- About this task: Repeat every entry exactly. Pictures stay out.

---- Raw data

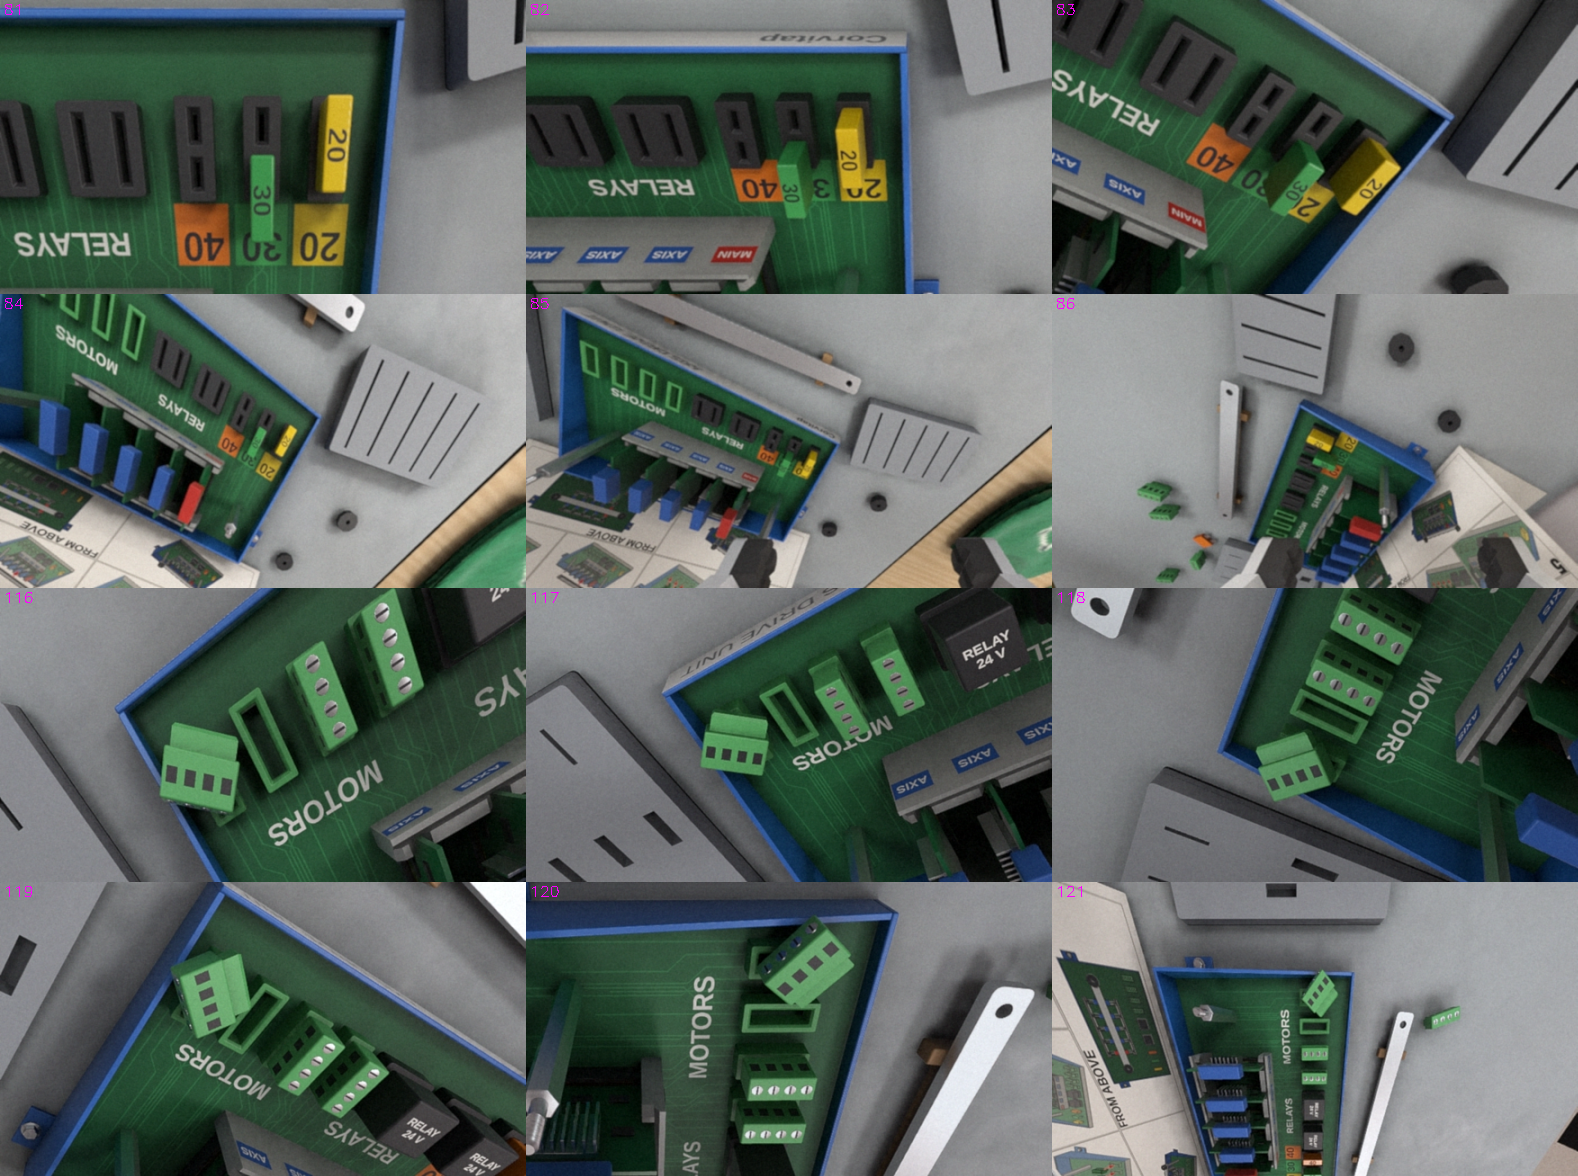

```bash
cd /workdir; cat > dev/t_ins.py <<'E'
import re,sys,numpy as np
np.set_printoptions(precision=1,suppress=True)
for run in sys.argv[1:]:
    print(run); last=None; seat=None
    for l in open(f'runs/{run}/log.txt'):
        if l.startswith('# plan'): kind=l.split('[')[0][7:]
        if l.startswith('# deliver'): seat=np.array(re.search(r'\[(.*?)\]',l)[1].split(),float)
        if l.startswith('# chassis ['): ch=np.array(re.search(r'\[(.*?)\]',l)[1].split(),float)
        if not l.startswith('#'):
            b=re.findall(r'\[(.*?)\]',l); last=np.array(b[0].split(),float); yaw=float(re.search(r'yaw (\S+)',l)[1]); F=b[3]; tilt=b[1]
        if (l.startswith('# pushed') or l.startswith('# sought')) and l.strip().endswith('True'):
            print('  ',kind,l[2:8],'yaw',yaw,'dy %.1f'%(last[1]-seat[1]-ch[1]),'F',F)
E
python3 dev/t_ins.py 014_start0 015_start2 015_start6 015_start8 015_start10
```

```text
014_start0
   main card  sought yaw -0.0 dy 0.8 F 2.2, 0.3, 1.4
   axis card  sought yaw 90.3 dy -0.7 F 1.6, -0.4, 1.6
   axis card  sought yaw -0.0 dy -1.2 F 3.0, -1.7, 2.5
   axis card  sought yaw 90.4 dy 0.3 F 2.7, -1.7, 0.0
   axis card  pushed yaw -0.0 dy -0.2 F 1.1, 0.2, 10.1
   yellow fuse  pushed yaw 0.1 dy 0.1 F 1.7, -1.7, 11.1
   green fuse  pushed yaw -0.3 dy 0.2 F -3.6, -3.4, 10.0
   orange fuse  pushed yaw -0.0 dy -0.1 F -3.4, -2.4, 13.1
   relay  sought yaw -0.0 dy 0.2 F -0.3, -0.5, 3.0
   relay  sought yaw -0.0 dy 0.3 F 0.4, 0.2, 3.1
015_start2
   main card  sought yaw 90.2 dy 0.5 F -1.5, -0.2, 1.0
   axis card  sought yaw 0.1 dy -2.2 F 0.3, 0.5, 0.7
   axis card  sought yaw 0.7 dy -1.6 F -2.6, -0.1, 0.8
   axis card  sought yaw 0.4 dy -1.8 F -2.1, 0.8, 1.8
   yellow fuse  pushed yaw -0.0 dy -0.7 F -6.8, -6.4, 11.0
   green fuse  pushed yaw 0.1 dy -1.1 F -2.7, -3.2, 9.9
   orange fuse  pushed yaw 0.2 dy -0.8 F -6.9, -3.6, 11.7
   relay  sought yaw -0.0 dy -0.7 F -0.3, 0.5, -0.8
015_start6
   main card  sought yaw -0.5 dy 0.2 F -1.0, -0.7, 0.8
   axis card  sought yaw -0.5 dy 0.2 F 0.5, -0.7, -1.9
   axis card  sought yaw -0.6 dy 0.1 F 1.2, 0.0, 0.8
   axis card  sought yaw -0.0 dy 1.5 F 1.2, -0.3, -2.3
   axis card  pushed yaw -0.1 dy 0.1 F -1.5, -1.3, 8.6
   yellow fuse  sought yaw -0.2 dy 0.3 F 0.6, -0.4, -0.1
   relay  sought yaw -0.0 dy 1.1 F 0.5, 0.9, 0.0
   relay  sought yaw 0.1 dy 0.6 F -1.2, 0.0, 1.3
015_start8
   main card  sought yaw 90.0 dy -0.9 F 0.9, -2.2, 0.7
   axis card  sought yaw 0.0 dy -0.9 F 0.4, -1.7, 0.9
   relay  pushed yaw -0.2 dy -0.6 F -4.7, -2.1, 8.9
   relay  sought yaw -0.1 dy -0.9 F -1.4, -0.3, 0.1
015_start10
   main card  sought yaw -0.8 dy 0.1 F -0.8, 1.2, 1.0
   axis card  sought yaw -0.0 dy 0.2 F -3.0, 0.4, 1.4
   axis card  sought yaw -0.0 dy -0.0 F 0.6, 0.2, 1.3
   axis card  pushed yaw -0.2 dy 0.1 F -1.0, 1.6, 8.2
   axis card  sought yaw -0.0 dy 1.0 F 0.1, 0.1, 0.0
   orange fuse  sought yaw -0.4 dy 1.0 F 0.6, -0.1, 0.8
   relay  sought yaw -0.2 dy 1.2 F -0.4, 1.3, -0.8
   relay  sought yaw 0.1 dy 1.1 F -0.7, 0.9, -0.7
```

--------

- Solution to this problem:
```bash
cd /workdir; cat > dev/t_ins.py <<'E'
import re,sys,numpy as np
np.set_printoptions(precision=1,suppress=True)
for run in sys.argv[1:]:
    print(run); last=None; seat=None
    for l in open(f'runs/{run}/log.txt'):
        if l.startswith('# plan'): kind=l.split('[')[0][7:]
        if l.startswith('# deliver'): seat=np.array(re.search(r'\[(.*?)\]',l)[1].split(),float)
        if l.startswith('# chassis ['): ch=np.array(re.search(r'\[(.*?)\]',l)[1].split(),float)
        if not l.startswith('#'):
            b=re.findall(r'\[(.*?)\]',l); last=np.array(b[0].split(),float); yaw=float(re.search(r'yaw (\S+)',l)[1]); F=b[3]; tilt=b[1]
        if (l.startswith('# pushed') or l.startswith('# sought')) and l.strip().endswith('True'):
            print('  ',kind,l[2:8],'yaw',yaw,'dy %.1f'%(last[1]-seat[1]-ch[1]),'F',F)
E
python3 dev/t_ins.py 014_start0 015_start2 015_start6 015_start8 015_start10
```

```text
014_start0
   main card  sought yaw -0.0 dy 0.8 F 2.2, 0.3, 1.4
   axis card  sought yaw 90.3 dy -0.7 F 1.6, -0.4, 1.6
   axis card  sought yaw -0.0 dy -1.2 F 3.0, -1.7, 2.5
   axis card  sought yaw 90.4 dy 0.3 F 2.7, -1.7, 0.0
   axis card  pushed yaw -0.0 dy -0.2 F 1.1, 0.2, 10.1
   yellow fuse  pushed yaw 0.1 dy 0.1 F 1.7, -1.7, 11.1
   green fuse  pushed yaw -0.3 dy 0.2 F -3.6, -3.4, 10.0
   orange fuse  pushed yaw -0.0 dy -0.1 F -3.4, -2.4, 13.1
   relay  sought yaw -0.0 dy 0.2 F -0.3, -0.5, 3.0
   relay  sought yaw -0.0 dy 0.3 F 0.4, 0.2, 3.1
015_start2
   main card  sought yaw 90.2 dy 0.5 F -1.5, -0.2, 1.0
   axis card  sought yaw 0.1 dy -2.2 F 0.3, 0.5, 0.7
   axis card  sought yaw 0.7 dy -1.6 F -2.6, -0.1, 0.8
   axis card  sought yaw 0.4 dy -1.8 F -2.1, 0.8, 1.8
   yellow fuse  pushed yaw -0.0 dy -0.7 F -6.8, -6.4, 11.0
   green fuse  pushed yaw 0.1 dy -1.1 F -2.7, -3.2, 9.9
   orange fuse  pushed yaw 0.2 dy -0.8 F -6.9, -3.6, 11.7
   relay  sought yaw -0.0 dy -0.7 F -0.3, 0.5, -0.8
015_start6
   main card  sought yaw -0.5 dy 0.2 F -1.0, -0.7, 0.8
   axis card  sought yaw -0.5 dy 0.2 F 0.5, -0.7, -1.9
   axis card  sought yaw -0.6 dy 0.1 F 1.2, 0.0, 0.8
   axis card  sought yaw -0.0 dy 1.5 F 1.2, -0.3, -2.3
   axis card  pushed yaw -0.1 dy 0.1 F -1.5, -1.3, 8.6
   yellow fuse  sought yaw -0.2 dy 0.3 F 0.6, -0.4, -0.1
   relay  sought yaw -0.0 dy 1.1 F 0.5, 0.9, 0.0
   relay  sought yaw 0.1 dy 0.6 F -1.2, 0.0, 1.3
015_start8
   main card  sought yaw 90.0 dy -0.9 F 0.9, -2.2, 0.7
   axis card  sought yaw 0.0 dy -0.9 F 0.4, -1.7, 0.9
   relay  pushed yaw -0.2 dy -0.6 F -4.7, -2.1, 8.9
   relay  sought yaw -0.1 dy -0.9 F -1.4, -0.3, 0.1
015_start10
   main card  sought yaw -0.8 dy 0.1 F -0.8, 1.2, 1.0
   axis card  sought yaw -0.0 dy 0.2 F -3.0, 0.4, 1.4
   axis card  sought yaw -0.0 dy -0.0 F 0.6, 0.2, 1.3
   axis card  pushed yaw -0.2 dy 0.1 F -1.0, 1.6, 8.2
   axis card  sought yaw -0.0 dy 1.0 F 0.1, 0.1, 0.0
   orange fuse  sought yaw -0.4 dy 1.0 F 0.6, -0.1, 0.8
   relay  sought yaw -0.2 dy 1.2 F -0.4, 1.3, -0.8
   relay  sought yaw 0.1 dy 1.1 F -0.7, 0.9, -0.7
```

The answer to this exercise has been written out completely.